Additionally, it’s important for horse owners to understand that there isn’t a cure for this disease; once diagnosed, a horse will require lifetime medication and dietary management to take control of the disease.
However, it’s not all bad news. With the proper medication at the right dose, monitoring, and other changes as needed, this disease can be very successfully managed so that horses with PPID aren’t suffering.
6. There is an approved drug for it.
In 2011, the drug Prascend (pergolide mesylate) was approved by the FDA for the control of clinical signs of PPID in horses. This is the gold standard management medication for this disease and it comes as an oral tablet.
Not every horse with PPID will require the same amount of Prascend; your veterinarian will start your horse on a set regimen and then tailor the dosage based on your horse’s response to the medication.
Typically, horses with PPID will experience resolution of clinical signs such as hirsutism (a long, shaggy coat that does not shed) and excessive drinking and urinating within six to eight weeks of starting the medication.
7. Stereotypes sometimes don’t fit.
Many horse owners may be aware of the stereotypical Cushing’s horse: old, thin but with a potbelly, and a long hair coat that does not shed out in the summer. These horses might as well have a neon arrow pointing at them that says: “Cushing’s!”
But, not all Cushinoid horses will appear this way. Remember that this condition is a result of overactive cells in the pituitary gland. Not all horses will have the same level of over-activity, and younger horses may only have subtle clinical signs that may manifest in nebulous or inconsistent ways.
A thorough physical examination and diagnostic blood tests performed by your veterinarian are a must for proper and timely diagnosis of this condition, especially in younger horses, where the stereotype may not apply.
8. One disease can look like the other.
Equine metabolic syndrome (EMS) is another complicated endocrine disorder in horses, involving insulin resistance and laminitis. Oftentimes, clinical signs of muscle wasting and abnormal fat deposits are seen in both EMS and PPID and, to make matters even more complicated, some horses can have both conditions.
Diagnostic blood tests can differentiate the two diseases and both can be managed simultaneously. Fortunately, nutritional management such as a reduction in certain carbohydrates such as starches and simple sugars can be used in both conditions to help control clinical signs.

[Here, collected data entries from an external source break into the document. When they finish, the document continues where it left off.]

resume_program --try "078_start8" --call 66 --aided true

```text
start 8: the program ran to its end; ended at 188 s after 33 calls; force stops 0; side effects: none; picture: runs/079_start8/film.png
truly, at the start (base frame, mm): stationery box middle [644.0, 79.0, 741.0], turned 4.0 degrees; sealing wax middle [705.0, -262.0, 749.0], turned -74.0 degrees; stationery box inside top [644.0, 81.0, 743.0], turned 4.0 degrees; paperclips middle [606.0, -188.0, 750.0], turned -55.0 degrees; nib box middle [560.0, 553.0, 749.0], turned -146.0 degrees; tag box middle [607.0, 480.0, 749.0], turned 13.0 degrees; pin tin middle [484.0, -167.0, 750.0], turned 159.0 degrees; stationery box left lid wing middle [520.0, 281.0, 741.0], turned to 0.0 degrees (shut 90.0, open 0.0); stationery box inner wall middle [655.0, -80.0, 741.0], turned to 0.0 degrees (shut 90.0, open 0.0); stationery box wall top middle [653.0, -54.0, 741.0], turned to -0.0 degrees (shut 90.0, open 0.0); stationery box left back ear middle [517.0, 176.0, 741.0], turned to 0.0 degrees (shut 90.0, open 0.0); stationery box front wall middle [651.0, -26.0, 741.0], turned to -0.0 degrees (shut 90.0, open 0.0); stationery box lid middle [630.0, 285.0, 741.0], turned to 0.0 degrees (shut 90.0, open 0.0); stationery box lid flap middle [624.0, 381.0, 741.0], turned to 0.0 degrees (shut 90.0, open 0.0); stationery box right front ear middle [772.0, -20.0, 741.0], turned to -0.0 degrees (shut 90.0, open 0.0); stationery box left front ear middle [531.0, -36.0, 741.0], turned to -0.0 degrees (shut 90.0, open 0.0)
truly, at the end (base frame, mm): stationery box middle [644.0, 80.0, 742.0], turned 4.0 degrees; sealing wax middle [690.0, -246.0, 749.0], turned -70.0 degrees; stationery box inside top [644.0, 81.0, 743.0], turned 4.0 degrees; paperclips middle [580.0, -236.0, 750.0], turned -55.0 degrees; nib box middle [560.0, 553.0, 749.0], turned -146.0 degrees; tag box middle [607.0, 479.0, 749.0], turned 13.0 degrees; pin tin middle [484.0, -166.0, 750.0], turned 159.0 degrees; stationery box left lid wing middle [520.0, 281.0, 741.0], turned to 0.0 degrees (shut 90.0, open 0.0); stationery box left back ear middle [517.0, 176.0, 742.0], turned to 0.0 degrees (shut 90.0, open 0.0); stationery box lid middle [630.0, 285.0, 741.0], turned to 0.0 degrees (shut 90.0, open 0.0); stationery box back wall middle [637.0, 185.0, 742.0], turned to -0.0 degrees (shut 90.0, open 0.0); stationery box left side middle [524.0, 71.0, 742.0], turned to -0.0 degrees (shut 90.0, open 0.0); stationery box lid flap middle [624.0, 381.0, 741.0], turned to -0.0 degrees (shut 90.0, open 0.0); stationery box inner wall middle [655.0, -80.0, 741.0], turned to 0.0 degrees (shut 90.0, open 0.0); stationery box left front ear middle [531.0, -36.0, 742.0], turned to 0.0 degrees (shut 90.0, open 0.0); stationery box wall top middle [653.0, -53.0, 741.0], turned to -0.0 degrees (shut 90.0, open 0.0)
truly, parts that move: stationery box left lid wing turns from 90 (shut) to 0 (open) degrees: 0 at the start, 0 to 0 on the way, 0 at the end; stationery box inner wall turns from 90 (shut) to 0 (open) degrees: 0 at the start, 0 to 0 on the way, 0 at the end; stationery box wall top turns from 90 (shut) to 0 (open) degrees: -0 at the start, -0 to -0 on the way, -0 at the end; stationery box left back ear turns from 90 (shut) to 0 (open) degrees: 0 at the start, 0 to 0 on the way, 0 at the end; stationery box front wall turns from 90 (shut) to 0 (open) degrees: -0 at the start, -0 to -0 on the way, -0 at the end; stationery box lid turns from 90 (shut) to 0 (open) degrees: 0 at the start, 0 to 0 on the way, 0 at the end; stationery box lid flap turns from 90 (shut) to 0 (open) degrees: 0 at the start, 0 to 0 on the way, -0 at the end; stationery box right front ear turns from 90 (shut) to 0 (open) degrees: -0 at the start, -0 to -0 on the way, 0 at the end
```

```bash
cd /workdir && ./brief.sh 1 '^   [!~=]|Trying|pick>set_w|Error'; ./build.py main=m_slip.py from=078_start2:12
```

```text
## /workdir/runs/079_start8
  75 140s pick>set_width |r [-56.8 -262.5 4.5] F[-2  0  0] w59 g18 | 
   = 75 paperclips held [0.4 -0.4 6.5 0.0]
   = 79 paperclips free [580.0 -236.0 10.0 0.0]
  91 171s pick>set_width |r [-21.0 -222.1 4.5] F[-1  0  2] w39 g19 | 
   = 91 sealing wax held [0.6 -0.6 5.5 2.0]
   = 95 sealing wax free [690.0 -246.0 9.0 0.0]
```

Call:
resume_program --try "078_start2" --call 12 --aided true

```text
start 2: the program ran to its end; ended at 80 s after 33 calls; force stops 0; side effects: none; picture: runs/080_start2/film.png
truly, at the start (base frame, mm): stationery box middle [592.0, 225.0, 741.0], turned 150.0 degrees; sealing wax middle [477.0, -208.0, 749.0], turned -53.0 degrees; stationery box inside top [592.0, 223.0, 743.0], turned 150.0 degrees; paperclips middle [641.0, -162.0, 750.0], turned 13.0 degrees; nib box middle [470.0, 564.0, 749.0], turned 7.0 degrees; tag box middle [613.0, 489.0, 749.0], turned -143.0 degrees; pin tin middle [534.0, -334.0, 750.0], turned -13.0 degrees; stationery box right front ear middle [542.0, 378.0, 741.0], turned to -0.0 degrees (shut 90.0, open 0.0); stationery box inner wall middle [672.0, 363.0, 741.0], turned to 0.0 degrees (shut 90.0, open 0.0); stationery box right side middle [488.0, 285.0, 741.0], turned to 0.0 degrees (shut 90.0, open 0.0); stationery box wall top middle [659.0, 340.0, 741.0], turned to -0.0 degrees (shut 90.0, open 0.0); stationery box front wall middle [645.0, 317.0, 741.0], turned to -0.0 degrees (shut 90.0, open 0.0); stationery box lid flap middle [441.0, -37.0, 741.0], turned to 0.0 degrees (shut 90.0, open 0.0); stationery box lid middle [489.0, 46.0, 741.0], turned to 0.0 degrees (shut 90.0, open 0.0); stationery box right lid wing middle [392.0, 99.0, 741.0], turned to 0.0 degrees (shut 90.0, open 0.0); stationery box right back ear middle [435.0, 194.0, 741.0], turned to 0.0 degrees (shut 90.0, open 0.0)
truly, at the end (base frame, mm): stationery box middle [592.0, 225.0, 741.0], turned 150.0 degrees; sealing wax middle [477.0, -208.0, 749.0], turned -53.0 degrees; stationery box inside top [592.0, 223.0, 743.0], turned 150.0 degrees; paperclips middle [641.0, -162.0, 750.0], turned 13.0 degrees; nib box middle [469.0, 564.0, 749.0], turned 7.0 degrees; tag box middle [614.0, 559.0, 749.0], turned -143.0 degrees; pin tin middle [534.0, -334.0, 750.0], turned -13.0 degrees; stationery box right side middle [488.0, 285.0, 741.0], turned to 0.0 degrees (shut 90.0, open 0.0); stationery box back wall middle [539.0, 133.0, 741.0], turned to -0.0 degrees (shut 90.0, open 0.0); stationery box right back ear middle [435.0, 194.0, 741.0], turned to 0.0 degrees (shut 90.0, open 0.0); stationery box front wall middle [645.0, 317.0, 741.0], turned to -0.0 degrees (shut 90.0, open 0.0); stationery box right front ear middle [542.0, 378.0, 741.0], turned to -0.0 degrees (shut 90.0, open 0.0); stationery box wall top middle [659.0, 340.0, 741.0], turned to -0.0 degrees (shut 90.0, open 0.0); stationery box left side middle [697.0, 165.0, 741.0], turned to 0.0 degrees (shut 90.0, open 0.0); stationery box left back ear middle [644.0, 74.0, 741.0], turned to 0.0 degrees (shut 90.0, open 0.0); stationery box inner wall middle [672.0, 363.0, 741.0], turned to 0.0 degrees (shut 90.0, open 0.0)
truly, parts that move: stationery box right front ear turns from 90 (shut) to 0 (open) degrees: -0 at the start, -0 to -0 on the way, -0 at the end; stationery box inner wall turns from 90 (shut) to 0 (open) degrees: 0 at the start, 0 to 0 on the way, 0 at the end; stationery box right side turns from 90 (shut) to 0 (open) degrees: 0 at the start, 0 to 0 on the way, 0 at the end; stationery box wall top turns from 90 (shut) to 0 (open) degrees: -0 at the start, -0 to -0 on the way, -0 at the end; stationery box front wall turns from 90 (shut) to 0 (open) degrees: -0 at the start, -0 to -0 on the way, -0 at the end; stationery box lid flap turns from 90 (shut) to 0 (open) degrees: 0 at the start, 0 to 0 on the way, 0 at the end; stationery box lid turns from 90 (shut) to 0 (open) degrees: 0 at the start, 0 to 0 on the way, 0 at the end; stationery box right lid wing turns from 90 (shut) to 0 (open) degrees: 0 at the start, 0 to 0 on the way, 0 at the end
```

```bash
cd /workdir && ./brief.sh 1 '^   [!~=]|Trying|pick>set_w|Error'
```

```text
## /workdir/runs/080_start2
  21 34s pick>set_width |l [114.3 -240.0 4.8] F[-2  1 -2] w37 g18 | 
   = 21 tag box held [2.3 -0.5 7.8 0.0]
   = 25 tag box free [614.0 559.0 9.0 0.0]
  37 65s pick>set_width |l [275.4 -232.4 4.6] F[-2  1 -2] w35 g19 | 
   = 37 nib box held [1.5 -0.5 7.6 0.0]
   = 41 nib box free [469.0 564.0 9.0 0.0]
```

9. Remaining vigilant is the key to success.
So your horse has been diagnosed with PPID, and your vet has him on a medical management regimen that appears as though it’s working. All done, right?
Wrong. Cushing’s disease and laminitis like to go hand in hand. PPID horses, even when well managed, can still be at increased risk of developing laminitis due to their altered metabolism and its effect on the extremely delicate sensitive laminae, the structure within a horse’s hooves that keeps the coffin bone suspended within the hoof capsule.
PPID horses are also at higher risk for infections. Regular farrier visits and close inspections of any nicks or scrapes are some of the best ways to stay vigilant when looking out for long-term health of your horse.